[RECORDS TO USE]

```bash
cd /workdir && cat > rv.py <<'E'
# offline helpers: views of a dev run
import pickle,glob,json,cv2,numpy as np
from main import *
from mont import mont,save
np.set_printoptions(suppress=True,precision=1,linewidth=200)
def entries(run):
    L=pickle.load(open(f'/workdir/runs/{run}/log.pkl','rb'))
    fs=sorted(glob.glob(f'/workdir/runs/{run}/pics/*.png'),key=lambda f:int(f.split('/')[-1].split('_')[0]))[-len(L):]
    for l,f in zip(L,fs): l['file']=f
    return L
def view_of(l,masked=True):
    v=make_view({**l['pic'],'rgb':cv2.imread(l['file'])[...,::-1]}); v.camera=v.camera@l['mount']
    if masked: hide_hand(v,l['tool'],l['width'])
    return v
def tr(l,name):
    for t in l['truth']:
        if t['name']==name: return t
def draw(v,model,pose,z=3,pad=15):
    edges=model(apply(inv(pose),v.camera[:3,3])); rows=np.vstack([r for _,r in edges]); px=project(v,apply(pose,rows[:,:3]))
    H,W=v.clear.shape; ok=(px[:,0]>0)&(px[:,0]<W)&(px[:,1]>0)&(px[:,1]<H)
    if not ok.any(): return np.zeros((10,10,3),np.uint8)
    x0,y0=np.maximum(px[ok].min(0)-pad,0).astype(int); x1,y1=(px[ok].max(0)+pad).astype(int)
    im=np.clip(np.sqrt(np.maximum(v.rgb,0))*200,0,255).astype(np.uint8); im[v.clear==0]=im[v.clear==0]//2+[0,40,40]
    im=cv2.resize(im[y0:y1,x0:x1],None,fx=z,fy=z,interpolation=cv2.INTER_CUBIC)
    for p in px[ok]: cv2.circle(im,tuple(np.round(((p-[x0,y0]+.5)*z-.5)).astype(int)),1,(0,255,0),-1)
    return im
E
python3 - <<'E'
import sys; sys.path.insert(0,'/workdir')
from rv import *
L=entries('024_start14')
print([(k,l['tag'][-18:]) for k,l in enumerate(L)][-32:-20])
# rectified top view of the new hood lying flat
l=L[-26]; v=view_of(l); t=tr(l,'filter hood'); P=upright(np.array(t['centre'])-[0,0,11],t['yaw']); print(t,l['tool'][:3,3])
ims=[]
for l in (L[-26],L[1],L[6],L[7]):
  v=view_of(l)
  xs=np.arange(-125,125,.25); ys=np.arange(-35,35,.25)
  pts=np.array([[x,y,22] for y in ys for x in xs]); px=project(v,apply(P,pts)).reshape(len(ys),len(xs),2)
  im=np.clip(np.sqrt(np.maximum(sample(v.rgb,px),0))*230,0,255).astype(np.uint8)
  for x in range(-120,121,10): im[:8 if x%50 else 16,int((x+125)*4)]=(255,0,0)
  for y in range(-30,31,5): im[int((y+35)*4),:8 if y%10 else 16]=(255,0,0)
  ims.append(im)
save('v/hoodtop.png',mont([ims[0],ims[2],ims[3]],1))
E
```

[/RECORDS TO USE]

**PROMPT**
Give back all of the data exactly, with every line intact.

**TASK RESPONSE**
```bash
cd /workdir && cat > rv.py <<'E'
# offline helpers: views of a dev run
import pickle,glob,json,cv2,numpy as np
from main import *
from mont import mont,save
np.set_printoptions(suppress=True,precision=1,linewidth=200)
def entries(run):
    L=pickle.load(open(f'/workdir/runs/{run}/log.pkl','rb'))
    fs=sorted(glob.glob(f'/workdir/runs/{run}/pics/*.png'),key=lambda f:int(f.split('/')[-1].split('_')[0]))[-len(L):]
    for l,f in zip(L,fs): l['file']=f
    return L
def view_of(l,masked=True):
    v=make_view({**l['pic'],'rgb':cv2.imread(l['file'])[...,::-1]}); v.camera=v.camera@l['mount']
    if masked: hide_hand(v,l['tool'],l['width'])
    return v
def tr(l,name):
    for t in l['truth']:
        if t['name']==name: return t
def draw(v,model,pose,z=3,pad=15):
    edges=model(apply(inv(pose),v.camera[:3,3])); rows=np.vstack([r for _,r in edges]); px=project(v,apply(pose,rows[:,:3]))
    H,W=v.clear.shape; ok=(px[:,0]>0)&(px[:,0]<W)&(px[:,1]>0)&(px[:,1]<H)
    if not ok.any(): return np.zeros((10,10,3),np.uint8)
    x0,y0=np.maximum(px[ok].min(0)-pad,0).astype(int); x1,y1=(px[ok].max(0)+pad).astype(int)
    im=np.clip(np.sqrt(np.maximum(v.rgb,0))*200,0,255).astype(np.uint8); im[v.clear==0]=im[v.clear==0]//2+[0,40,40]
    im=cv2.resize(im[y0:y1,x0:x1],None,fx=z,fy=z,interpolation=cv2.INTER_CUBIC)
    for p in px[ok]: cv2.circle(im,tuple(np.round(((p-[x0,y0]+.5)*z-.5)).astype(int)),1,(0,255,0),-1)
    return im
E
python3 - <<'E'
import sys; sys.path.insert(0,'/workdir')
from rv import *
L=entries('024_start14')
print([(k,l['tag'][-18:]) for k,l in enumerate(L)][-32:-20])
# rectified top view of the new hood lying flat
l=L[-26]; v=view_of(l); t=tr(l,'filter hood'); P=upright(np.array(t['centre'])-[0,0,11],t['yaw']); print(t,l['tool'][:3,3])
ims=[]
for l in (L[-26],L[1],L[6],L[7]):
  v=view_of(l)
  xs=np.arange(-125,125,.25); ys=np.arange(-35,35,.25)
  pts=np.array([[x,y,22] for y in ys for x in xs]); px=project(v,apply(P,pts)).reshape(len(ys),len(xs),2)
  im=np.clip(np.sqrt(np.maximum(sample(v.rgb,px),0))*230,0,255).astype(np.uint8)
  for x in range(-120,121,10): im[:8 if x%50 else 16,int((x+125)*4)]=(255,0,0)
  for y in range(-30,31,5): im[int((y+35)*4),:8 if y%10 else 16]=(255,0,0)
  ims.append(im)
save('v/hoodtop.png',mont([ims[0],ims[2],ims[3]],1))
E
```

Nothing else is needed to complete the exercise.